David Frum, the former George W. Bush speechwriter and senior editor at The Atlantic, tweeted a photo of Joseph Stalin and a little girl and mockingly described it as a “[h]eartwarming photo of Edward Snowden speaking to Vladimir Putin.”

Frum has long been critical of the Snowden revelations, but even some of the former government contractor’s supporters were also uncomfortable with the appearance on Putin’s show.

Esquire’s Charles P. Pierce, who’s often written positively about the “Snowden Effect,” disapproved of the appearance.

“If you’re trying to convince people that you are a disinterested seeker of truth who happens to be in Moscow because of a variety of very strange circumstances…and that you are not operating too closely with the current Russian regime, having Vladimir Putin get publicly chummy with you, spy-to-spy, is really not the way to make your case,” Pierce wrote Thursday on his blog.

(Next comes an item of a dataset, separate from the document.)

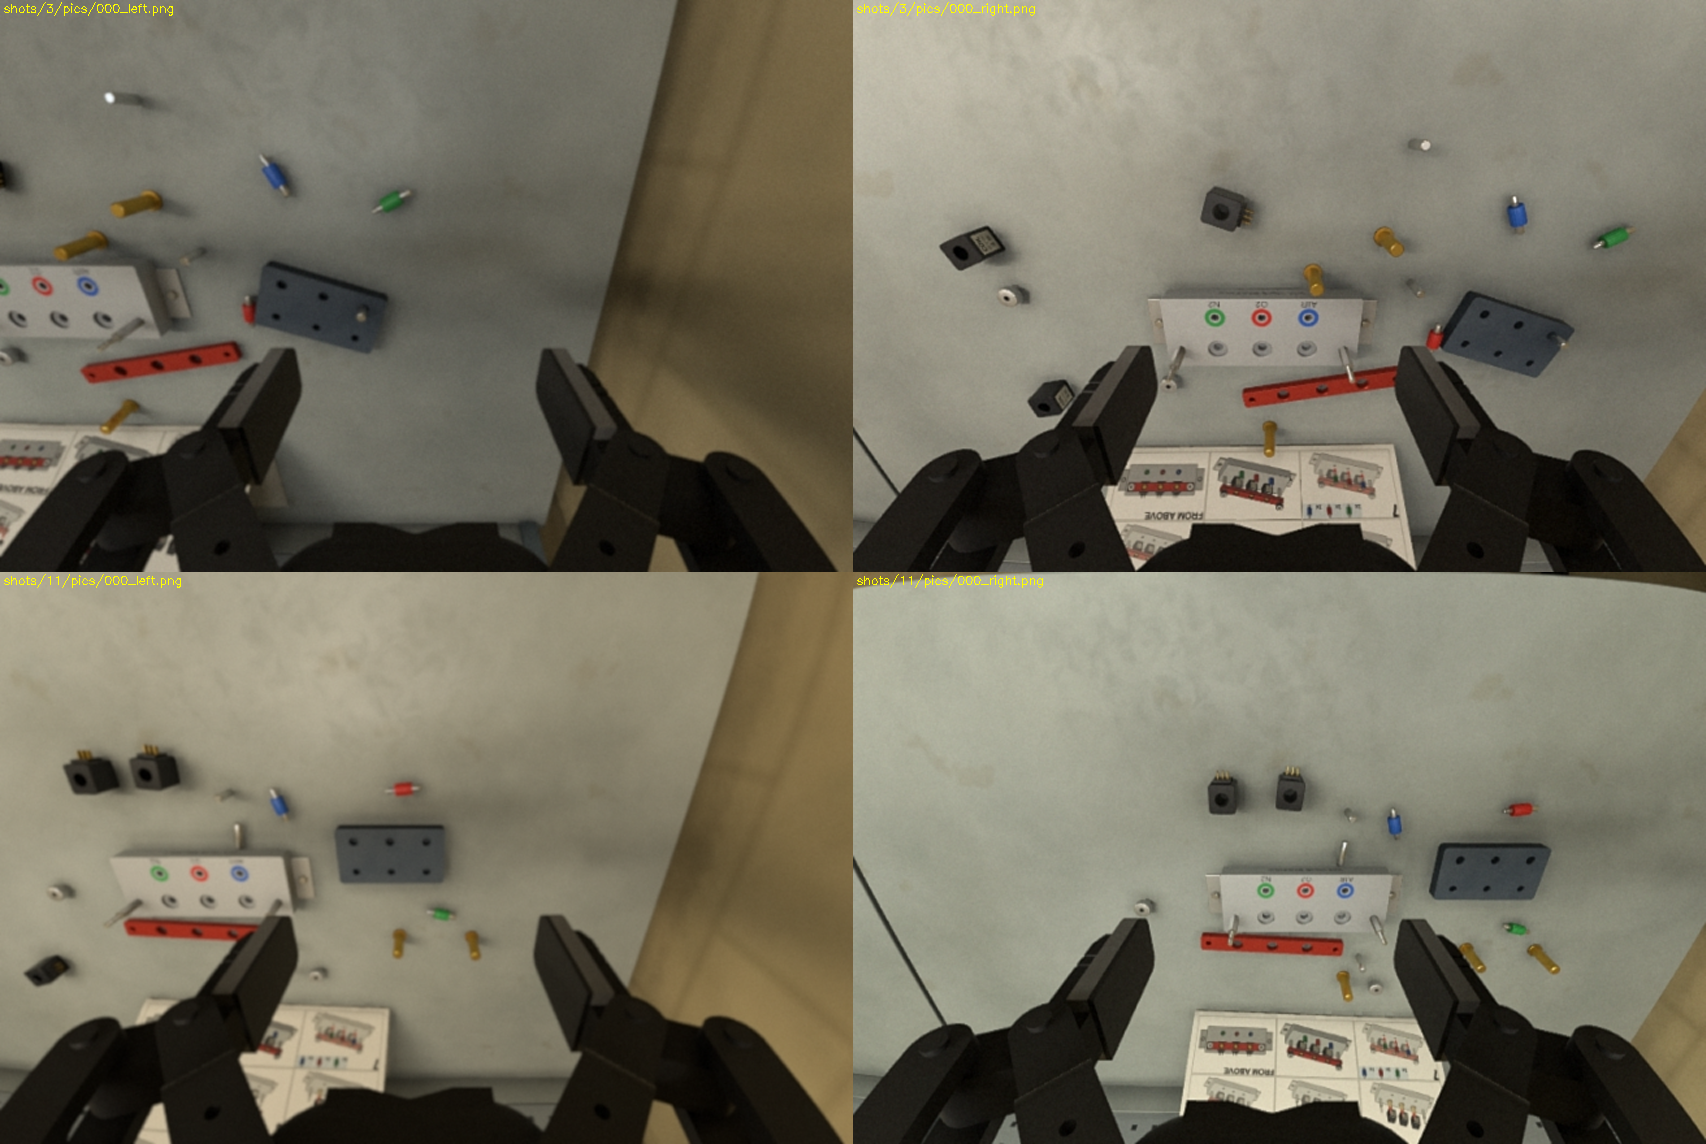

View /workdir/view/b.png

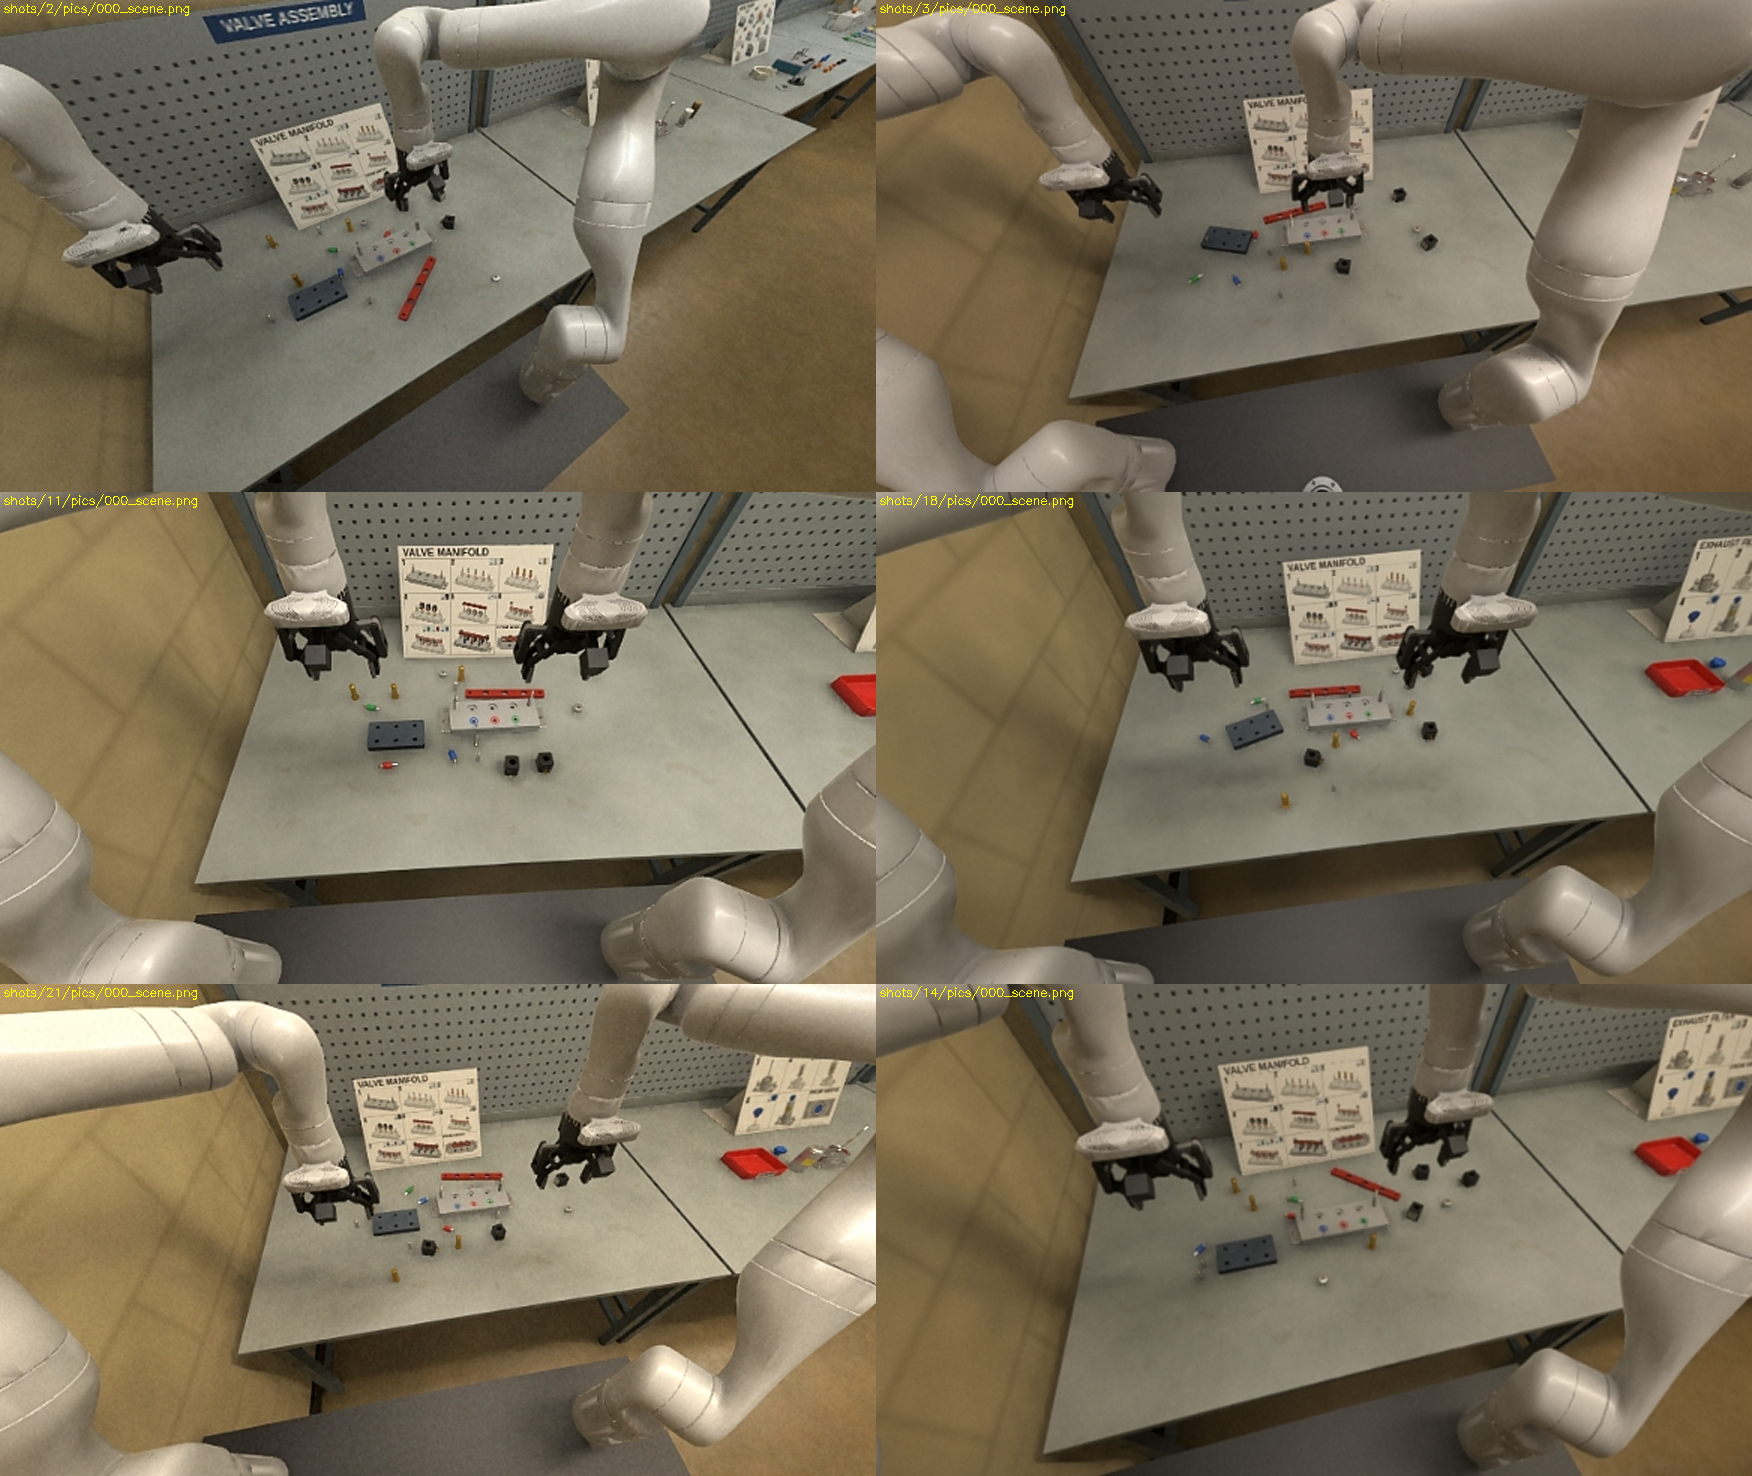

Greenwald, the newly minted Pulitzer Prize winner who has reported extensively on the NSA disclosures, has spent months staving off criticism of Snowden’s temporary asylum in Russia.

On both Twitter and cable news, Greenwald has mowed down those who have accused Snowden of being in cahoots with Putin.

Journalist Tom Ricks said last month that he’s “beginning to believe the worst” about Greenwald and Snowden. When Ricks tried repeatedly to get Greenwald to denounce Russia’s incursion into Ukraine, Greenwald turned the tables on his critic.

“Tom Ricks hasn’t condemned corporate waste dumping in East Africa; by his standards, this means he’s probably in cahoots with the polluters and profiteering off of it,” Greenwald told TPM in an email.